Old Laws Can’t Do New Tricks
The CFAA is an old, blunt instrument, and trying to use it to solve a modern, complicated dispute between two companies will undermine open access to information on the Internet for everyone. As we said in our amicus brief:
The power to limit access to publicly available information on the Internet under color of the law should be dictated by carefully considered rules that balance the various competing policy interests. These rules should not allow the handful of companies that collect massive amounts of user data to reap the benefits of making that information publicly available online—i.e., more Internet traffic and thus more data and more eyes for advertisers—while at the same time limiting use of that public information via the force of criminal law.
LinkedIn’s Position Won’t Actually Protect Privacy
LinkedIn argues that imposing criminal liability for automated access of publicly available LinkedIn data would protect the privacy interests of LinkedIn users who decide to publish their information publicly, but that’s just not true. LinkedIn still wouldn’t have any meaningful control over who accesses the data and how they use it, because the data will still be freely available on the open Internet for malicious actors and anyone not within the jurisdiction of the United States to access and use however they wish. LinkedIn’s contractual use restrictions on automated access may provide an illusion of privacy—and deter law-abiding individuals and U.S.-based companies from using automated tools to access that data—but nothing more.

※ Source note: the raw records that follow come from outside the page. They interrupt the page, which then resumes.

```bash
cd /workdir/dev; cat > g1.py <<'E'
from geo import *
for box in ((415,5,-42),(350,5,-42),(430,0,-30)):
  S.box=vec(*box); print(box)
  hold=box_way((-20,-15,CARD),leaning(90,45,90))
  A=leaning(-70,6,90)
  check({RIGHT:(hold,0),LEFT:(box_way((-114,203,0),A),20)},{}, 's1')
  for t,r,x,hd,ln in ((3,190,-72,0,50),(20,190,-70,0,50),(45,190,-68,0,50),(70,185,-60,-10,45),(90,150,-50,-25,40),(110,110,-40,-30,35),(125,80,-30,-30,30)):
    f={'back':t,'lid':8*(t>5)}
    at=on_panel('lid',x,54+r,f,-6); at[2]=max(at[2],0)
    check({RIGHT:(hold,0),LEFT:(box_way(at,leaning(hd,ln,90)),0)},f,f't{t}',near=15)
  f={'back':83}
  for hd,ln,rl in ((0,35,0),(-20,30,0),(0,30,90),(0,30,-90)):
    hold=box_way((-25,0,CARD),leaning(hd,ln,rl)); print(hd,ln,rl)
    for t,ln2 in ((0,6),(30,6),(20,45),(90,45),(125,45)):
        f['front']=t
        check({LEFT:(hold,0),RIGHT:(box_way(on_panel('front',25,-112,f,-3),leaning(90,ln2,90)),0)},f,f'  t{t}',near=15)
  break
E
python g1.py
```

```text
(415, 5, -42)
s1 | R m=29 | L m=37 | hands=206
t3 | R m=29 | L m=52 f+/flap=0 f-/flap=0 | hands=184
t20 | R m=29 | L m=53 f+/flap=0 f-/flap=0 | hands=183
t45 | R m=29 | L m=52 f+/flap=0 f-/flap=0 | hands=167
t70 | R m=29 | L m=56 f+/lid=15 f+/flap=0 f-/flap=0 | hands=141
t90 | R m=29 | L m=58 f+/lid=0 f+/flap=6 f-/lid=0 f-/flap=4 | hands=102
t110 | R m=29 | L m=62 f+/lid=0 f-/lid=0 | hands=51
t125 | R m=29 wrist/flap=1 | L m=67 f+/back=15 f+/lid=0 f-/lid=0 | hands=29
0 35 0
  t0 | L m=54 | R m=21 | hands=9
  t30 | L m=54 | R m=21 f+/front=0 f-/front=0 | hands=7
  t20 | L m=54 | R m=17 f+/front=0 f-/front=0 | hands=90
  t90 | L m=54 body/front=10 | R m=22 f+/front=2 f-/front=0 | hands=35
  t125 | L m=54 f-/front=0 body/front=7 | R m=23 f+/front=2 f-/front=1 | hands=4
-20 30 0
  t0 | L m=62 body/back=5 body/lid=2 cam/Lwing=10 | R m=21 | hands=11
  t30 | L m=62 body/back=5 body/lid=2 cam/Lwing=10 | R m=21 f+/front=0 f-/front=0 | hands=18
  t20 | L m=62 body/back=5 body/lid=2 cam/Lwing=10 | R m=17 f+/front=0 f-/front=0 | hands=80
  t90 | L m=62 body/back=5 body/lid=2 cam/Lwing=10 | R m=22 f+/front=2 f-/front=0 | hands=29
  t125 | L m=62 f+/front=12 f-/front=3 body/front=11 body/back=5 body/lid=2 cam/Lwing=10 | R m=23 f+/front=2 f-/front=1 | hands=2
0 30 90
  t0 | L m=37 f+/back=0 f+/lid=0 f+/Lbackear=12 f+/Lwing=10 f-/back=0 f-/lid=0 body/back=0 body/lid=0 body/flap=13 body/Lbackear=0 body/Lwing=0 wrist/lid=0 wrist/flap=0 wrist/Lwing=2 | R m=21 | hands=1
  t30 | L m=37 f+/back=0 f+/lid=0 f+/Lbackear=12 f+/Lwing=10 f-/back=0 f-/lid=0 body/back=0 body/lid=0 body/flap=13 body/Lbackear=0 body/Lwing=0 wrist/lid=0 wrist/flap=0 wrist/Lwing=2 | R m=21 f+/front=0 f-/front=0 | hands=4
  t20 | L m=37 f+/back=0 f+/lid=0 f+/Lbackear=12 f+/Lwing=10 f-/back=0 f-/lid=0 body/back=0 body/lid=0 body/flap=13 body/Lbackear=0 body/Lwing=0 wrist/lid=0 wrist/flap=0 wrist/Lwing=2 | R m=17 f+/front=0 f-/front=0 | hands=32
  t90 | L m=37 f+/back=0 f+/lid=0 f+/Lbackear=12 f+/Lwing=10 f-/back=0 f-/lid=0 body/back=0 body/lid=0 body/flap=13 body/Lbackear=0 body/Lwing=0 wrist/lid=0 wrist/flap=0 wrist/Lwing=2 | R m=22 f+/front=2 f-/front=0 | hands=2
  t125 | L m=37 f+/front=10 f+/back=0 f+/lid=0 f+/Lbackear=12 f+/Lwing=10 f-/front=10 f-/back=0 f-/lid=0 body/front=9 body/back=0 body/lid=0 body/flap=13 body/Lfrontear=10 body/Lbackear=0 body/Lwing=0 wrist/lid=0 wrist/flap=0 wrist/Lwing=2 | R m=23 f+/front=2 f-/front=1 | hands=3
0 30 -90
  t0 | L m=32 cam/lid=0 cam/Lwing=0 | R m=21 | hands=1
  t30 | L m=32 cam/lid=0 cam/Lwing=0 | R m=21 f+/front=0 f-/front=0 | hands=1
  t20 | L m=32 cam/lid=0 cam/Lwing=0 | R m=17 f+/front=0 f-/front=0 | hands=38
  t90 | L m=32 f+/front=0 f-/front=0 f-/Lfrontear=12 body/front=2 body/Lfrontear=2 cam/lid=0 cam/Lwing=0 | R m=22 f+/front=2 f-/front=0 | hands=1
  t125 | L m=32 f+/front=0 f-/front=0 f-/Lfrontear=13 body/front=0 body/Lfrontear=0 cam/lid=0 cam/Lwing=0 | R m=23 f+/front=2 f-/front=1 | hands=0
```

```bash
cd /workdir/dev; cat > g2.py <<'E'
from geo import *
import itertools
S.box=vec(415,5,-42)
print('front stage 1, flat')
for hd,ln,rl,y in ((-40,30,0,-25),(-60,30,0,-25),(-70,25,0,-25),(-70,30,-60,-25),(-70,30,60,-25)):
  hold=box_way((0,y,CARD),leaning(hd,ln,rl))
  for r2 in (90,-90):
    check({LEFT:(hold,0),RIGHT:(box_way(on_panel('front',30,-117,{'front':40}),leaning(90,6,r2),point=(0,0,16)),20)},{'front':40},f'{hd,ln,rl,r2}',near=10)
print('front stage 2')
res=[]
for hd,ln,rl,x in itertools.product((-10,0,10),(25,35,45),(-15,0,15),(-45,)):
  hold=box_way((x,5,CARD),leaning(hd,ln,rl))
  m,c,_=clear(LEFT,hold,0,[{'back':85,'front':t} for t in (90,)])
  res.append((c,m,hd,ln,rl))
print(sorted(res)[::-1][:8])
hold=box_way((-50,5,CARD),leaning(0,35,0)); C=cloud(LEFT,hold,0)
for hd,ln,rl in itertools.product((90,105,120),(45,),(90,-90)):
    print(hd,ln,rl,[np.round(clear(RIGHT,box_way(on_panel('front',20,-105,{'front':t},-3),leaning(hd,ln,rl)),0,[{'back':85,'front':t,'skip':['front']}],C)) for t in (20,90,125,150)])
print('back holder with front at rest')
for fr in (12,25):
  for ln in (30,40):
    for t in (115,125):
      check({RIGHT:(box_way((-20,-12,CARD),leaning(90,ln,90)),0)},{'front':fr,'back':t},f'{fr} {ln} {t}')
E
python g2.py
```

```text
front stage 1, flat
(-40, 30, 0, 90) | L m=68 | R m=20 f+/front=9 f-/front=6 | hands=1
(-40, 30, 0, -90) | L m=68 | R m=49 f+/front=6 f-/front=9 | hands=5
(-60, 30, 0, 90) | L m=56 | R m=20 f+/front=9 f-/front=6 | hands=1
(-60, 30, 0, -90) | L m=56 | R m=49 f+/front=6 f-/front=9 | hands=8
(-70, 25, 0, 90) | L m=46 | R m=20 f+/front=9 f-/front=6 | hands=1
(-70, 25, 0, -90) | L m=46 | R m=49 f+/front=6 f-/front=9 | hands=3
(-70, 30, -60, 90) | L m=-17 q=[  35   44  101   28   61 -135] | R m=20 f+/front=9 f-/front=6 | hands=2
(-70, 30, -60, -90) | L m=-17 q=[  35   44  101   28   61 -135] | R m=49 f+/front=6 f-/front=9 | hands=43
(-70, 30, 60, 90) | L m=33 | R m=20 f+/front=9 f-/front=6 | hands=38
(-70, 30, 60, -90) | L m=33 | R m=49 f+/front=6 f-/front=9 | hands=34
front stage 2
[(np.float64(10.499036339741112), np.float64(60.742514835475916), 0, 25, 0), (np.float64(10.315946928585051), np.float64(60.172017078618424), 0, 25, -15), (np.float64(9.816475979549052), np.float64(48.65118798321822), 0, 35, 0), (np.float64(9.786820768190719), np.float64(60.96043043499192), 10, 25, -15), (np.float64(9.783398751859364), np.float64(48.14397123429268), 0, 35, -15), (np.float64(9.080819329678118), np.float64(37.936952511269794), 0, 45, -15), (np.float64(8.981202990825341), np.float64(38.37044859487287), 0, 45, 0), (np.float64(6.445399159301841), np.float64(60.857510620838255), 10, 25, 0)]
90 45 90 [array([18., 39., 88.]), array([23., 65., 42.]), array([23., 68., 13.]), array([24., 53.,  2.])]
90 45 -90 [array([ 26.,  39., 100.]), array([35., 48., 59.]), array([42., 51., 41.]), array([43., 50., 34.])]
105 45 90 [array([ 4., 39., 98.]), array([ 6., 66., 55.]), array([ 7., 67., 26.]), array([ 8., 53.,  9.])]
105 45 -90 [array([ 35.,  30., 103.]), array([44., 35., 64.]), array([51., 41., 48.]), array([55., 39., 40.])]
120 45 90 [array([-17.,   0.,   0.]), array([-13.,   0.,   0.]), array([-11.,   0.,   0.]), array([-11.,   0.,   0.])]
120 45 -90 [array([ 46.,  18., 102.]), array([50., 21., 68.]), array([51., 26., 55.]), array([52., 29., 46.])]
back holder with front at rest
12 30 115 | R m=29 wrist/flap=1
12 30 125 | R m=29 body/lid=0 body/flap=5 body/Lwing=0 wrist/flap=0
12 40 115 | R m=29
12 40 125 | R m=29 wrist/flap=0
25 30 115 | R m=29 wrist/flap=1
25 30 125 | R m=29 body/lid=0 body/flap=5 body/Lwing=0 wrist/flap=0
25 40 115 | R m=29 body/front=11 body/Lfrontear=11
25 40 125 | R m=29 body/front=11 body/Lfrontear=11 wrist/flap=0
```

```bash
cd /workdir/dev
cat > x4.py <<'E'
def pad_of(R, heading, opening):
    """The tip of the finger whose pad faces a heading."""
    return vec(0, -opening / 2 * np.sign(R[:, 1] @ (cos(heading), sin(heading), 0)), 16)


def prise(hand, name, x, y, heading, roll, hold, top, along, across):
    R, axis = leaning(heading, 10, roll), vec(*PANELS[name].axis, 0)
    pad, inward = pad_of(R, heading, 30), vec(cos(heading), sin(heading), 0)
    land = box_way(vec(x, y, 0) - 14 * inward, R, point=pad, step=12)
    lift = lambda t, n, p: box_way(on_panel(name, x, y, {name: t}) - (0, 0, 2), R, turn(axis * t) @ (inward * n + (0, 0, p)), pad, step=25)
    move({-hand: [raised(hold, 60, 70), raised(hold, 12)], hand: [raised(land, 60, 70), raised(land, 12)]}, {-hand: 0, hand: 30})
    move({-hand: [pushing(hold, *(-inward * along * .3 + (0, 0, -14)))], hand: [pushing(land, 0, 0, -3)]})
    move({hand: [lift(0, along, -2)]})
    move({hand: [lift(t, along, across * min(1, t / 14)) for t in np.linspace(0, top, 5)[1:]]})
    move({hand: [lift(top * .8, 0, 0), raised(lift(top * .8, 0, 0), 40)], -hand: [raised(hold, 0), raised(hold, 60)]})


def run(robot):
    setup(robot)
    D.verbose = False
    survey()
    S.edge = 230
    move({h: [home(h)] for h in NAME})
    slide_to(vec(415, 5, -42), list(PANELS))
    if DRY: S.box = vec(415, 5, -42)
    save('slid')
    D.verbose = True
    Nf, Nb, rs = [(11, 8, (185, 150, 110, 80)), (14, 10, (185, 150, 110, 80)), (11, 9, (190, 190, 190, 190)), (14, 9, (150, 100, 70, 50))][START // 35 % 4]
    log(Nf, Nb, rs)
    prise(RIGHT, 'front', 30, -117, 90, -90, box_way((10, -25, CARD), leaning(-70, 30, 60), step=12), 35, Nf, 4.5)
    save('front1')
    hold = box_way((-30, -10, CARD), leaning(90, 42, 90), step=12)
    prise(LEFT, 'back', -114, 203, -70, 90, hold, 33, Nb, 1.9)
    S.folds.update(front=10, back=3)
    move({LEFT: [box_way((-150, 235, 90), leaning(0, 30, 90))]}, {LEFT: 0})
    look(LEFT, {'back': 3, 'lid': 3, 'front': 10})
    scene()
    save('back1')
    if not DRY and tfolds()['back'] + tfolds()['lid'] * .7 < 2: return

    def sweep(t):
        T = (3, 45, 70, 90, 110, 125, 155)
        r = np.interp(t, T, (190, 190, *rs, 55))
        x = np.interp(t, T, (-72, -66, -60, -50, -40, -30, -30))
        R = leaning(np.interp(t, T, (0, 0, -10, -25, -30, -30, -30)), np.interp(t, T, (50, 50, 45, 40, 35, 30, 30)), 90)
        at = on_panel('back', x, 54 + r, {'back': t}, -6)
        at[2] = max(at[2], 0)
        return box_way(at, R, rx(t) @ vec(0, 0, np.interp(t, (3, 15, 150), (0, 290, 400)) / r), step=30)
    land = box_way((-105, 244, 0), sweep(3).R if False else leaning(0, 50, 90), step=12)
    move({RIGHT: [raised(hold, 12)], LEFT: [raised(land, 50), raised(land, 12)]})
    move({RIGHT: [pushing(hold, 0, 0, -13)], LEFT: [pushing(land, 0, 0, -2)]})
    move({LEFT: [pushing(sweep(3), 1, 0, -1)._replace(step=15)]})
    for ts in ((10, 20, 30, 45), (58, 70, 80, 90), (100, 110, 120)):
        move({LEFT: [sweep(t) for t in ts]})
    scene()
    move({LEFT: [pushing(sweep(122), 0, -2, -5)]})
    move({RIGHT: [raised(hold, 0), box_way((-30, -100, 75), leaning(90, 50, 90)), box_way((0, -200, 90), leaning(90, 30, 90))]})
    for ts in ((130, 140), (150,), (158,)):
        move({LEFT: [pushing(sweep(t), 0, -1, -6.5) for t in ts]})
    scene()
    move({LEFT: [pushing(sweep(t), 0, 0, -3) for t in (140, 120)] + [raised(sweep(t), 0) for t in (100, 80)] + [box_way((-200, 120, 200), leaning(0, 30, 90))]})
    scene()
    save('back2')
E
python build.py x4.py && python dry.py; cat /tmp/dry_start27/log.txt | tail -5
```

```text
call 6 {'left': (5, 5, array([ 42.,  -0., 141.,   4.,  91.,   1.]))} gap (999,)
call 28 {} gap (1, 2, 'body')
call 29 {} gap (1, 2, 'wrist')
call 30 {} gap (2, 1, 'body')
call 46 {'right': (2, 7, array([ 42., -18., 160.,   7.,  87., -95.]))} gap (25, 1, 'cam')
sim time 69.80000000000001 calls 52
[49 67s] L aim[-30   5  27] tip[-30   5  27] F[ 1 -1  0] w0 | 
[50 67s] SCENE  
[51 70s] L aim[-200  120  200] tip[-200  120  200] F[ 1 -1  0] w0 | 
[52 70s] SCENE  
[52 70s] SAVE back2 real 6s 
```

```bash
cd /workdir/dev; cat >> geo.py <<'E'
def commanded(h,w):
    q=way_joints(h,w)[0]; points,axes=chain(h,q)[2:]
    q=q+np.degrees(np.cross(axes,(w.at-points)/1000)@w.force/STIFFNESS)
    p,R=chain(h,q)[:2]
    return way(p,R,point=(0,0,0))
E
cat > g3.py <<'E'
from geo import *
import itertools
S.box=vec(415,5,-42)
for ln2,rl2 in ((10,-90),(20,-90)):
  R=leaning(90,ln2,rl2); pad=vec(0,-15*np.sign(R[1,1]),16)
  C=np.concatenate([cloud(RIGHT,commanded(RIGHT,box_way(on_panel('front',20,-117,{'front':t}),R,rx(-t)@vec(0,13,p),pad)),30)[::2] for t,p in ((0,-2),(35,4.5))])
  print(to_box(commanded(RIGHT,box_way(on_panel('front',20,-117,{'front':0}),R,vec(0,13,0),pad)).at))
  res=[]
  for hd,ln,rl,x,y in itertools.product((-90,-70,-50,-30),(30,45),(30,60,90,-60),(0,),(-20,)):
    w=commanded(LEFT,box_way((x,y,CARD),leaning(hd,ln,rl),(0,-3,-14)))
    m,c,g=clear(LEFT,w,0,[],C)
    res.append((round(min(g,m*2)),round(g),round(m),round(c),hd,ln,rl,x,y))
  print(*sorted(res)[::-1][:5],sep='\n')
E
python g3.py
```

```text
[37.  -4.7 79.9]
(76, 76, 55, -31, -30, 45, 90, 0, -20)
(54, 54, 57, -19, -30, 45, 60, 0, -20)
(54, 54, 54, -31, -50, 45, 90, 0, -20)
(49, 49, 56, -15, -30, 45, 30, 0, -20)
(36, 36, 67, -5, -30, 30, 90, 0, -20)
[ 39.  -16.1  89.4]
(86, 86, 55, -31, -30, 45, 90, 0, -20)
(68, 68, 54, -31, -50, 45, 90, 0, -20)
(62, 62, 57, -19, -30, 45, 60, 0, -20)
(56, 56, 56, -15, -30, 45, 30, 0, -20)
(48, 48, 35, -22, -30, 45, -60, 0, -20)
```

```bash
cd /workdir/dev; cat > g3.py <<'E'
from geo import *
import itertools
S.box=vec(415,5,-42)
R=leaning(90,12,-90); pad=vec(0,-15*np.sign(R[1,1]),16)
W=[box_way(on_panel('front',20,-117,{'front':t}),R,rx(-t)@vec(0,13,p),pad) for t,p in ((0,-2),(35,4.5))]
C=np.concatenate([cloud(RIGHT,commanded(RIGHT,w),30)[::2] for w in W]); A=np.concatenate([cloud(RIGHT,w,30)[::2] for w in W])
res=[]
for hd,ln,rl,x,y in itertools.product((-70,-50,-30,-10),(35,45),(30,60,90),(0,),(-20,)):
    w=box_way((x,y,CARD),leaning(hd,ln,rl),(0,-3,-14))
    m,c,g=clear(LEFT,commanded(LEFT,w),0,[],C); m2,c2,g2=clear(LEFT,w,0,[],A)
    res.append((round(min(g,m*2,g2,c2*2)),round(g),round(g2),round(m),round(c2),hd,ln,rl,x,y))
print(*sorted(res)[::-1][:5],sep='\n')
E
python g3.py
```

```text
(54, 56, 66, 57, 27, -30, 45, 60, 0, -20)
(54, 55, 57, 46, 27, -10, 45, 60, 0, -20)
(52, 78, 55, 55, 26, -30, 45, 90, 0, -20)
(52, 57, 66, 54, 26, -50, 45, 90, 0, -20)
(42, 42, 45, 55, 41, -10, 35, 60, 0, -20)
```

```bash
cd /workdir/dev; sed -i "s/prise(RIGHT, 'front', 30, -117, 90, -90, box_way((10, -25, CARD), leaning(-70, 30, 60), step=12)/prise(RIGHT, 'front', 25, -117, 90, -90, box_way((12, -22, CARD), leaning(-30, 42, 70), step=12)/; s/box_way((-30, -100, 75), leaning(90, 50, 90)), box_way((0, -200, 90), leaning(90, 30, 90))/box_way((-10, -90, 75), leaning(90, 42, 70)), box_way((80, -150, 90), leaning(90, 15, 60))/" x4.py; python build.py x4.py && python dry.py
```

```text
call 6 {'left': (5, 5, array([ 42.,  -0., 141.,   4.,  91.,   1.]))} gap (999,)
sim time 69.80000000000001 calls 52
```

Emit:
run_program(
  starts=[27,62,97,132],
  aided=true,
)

LinkedIn knows this. Its privacy policy acknowledges the inherent lack of privacy in data posted publicly and makes no promises to users about LinkedIn’s ability to protect it: “Please do not post or add personal data to your profile that you would not want to be publicly available.” LinkedIn shouldn’t be spreading misconceptions about the “privacy” of publicly posted data in court pleadings to advance its corporate interests.
LinkedIn Can’t Have Its Cake and Eat It, Too
The only way for LinkedIn to truly protect the privacy of its users’ is to make their profiles non-public—i.e., to put their information behind a username and password barrier. But instead its profiles are public by default. As LinkedIn itself admits, it benefits from that data remaining public and freely accessible on the Internet: open access on its platforms means more Internet traffic (and thus more data and more eyes for advertisers). As we told the court, “LinkedIn wants to ‘participate in the open Web’ but at the same time abuse the CFAA to avoid ‘accept[ing] the open trespass norms of the Web.’” We hope the court does not allow it.
Correction: An earlier version of this post stated that LinkedIn and the Electronic Privacy Information Center both argued that imposing criminal liability for automated access would protect the privacy interests of LinkedIn users. The post was updated to clarify that EPIC filed an amicus brief in the case in support of neither party, raising the privacy implications of the scope of the lower court's preliminary injunction order, which enjoined LinkedIn from blocking hiQ's access to publicly available user profiles, and not arguing in favor of criminal liability.